Question: differential equations mixing problems for all problems you must include...
Differential Equations: Mixing Problems
(FOR ALL PROBLEMS, YOU MUST INCLUDE ANY IMPORTANT SUPPORTING IDEAS/ WORK THAT SUPPORT YOUR CONCLUSIONS. IF YOU USE A THEOREM OR FORMULA, PLEASE INDICATE THAT YOU'RE DOING SO) - (PLEASE, WRITE NEAT)
1. A tank initially contains 100 liters of pure water. Saline solution containing 9 grams of salt per liter is mixed into the tank at a constant rate of 3 liters per minute. The tank is perfectly mixed, and the resulting mixure flows out of the tank at the constant rate of 4 liters per minute.
(a) When is the tank empty?
(b) Find the amount of salt in the tank after t minutes.
(c) At what time is the amount of salt in the tank maximized?
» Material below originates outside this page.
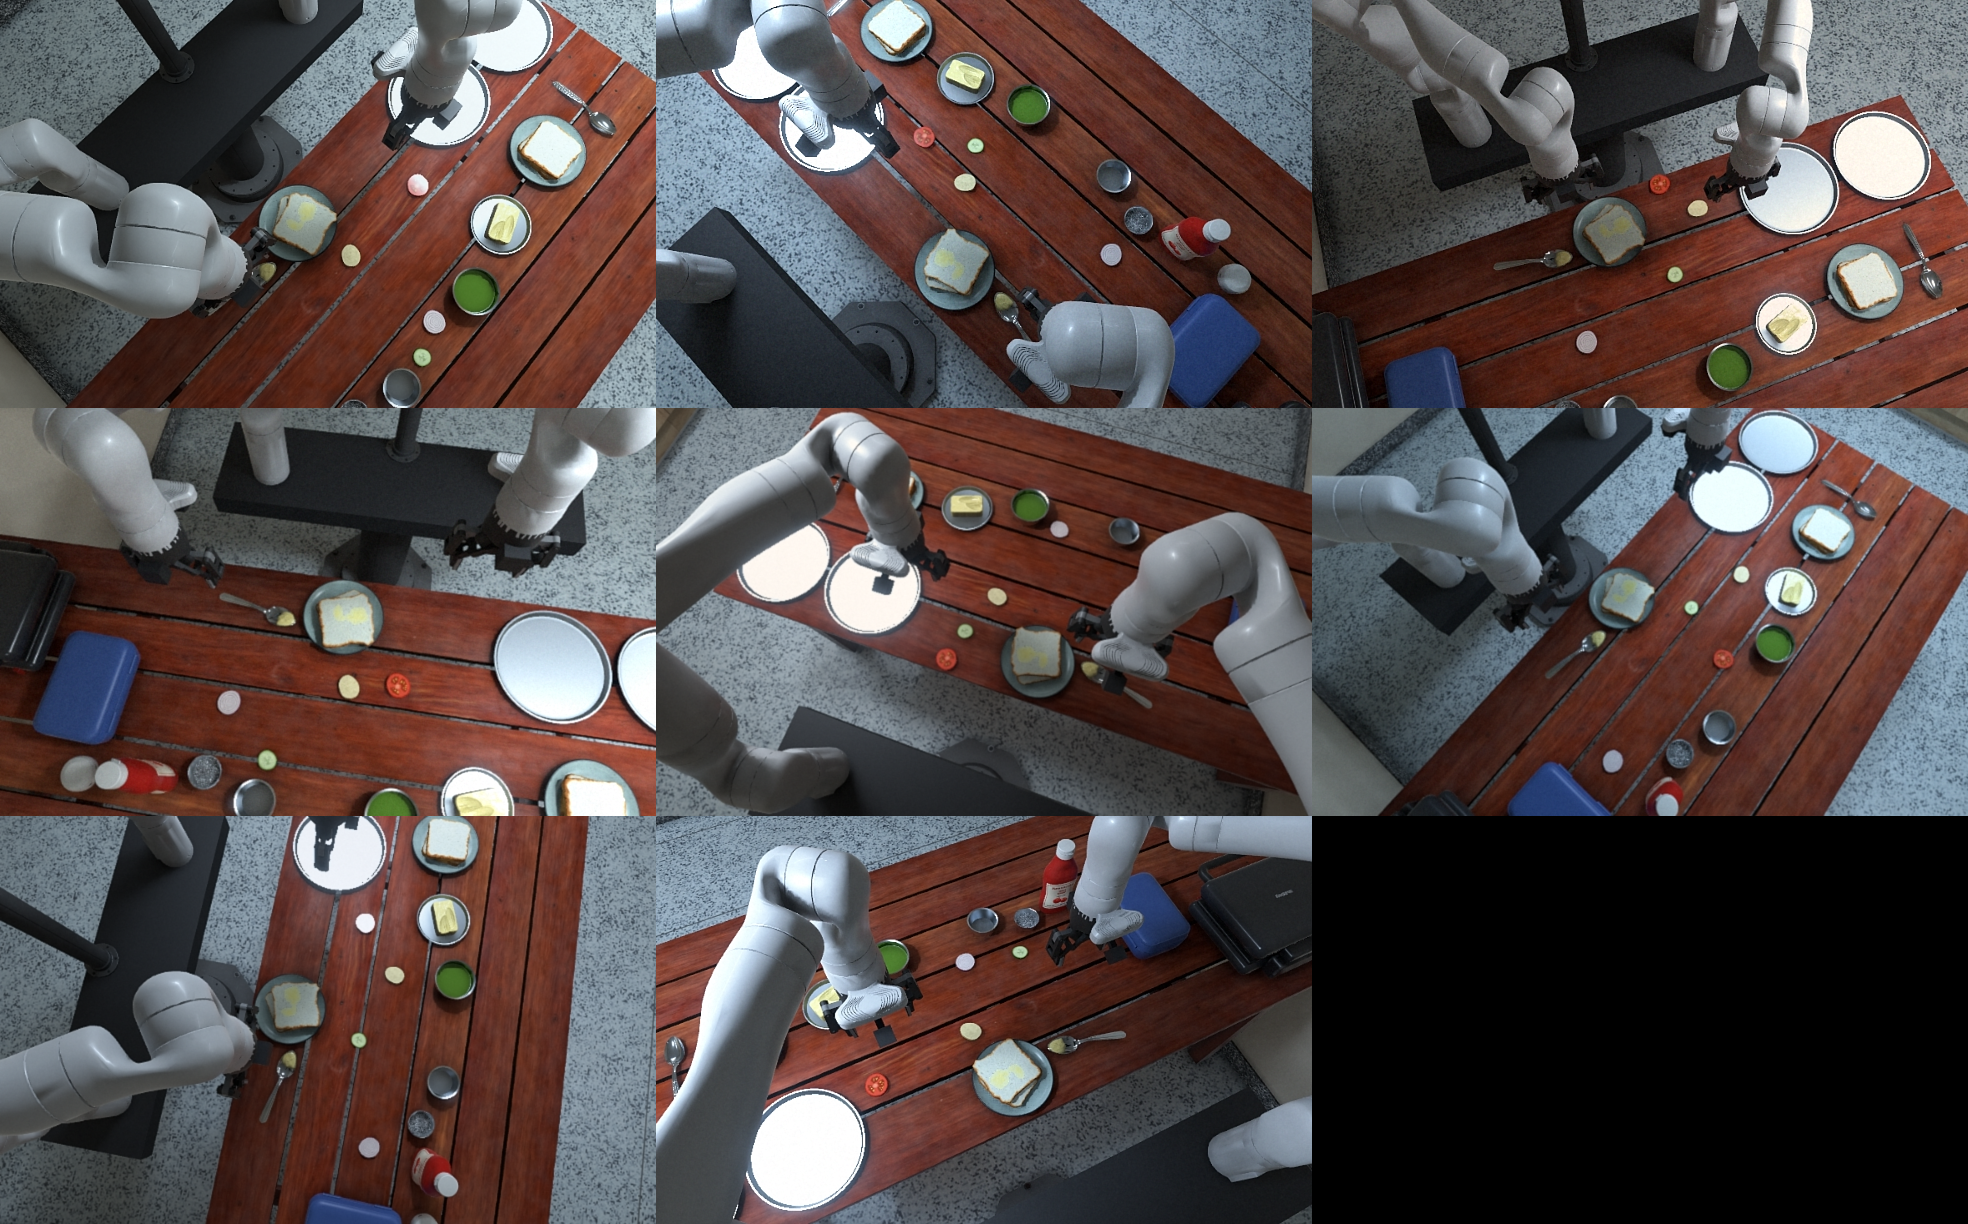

2. Lake Bulldog, a popluar swimming lake located somewhere in northern Minnesota, holds 4, 000, 000 liters of water, and has one creek flowing in, at a constant rate of 20 liters per minute, and one creek flowing out, also at a constant rate of 20 liters per minute. A factory was recently built upstream from Lake Bulldog, which dumps highly phosphoric water into the inflowing creek. Since this began, the inflowing creek has seen a phospho- rous concentration of .1 milligrams per liter (mg/L), a dramatic jump in concetration. Lake Bulldog initally has a concentration of .01 mg/L of phosphrous (a normal concen- tration for an unpolluted lake). If .02 mg/L is the threshold where the lake no longer is safe for swimming, for how many days (after the factory began operation) can swimmers enjoy the lake before it becomes too toxic?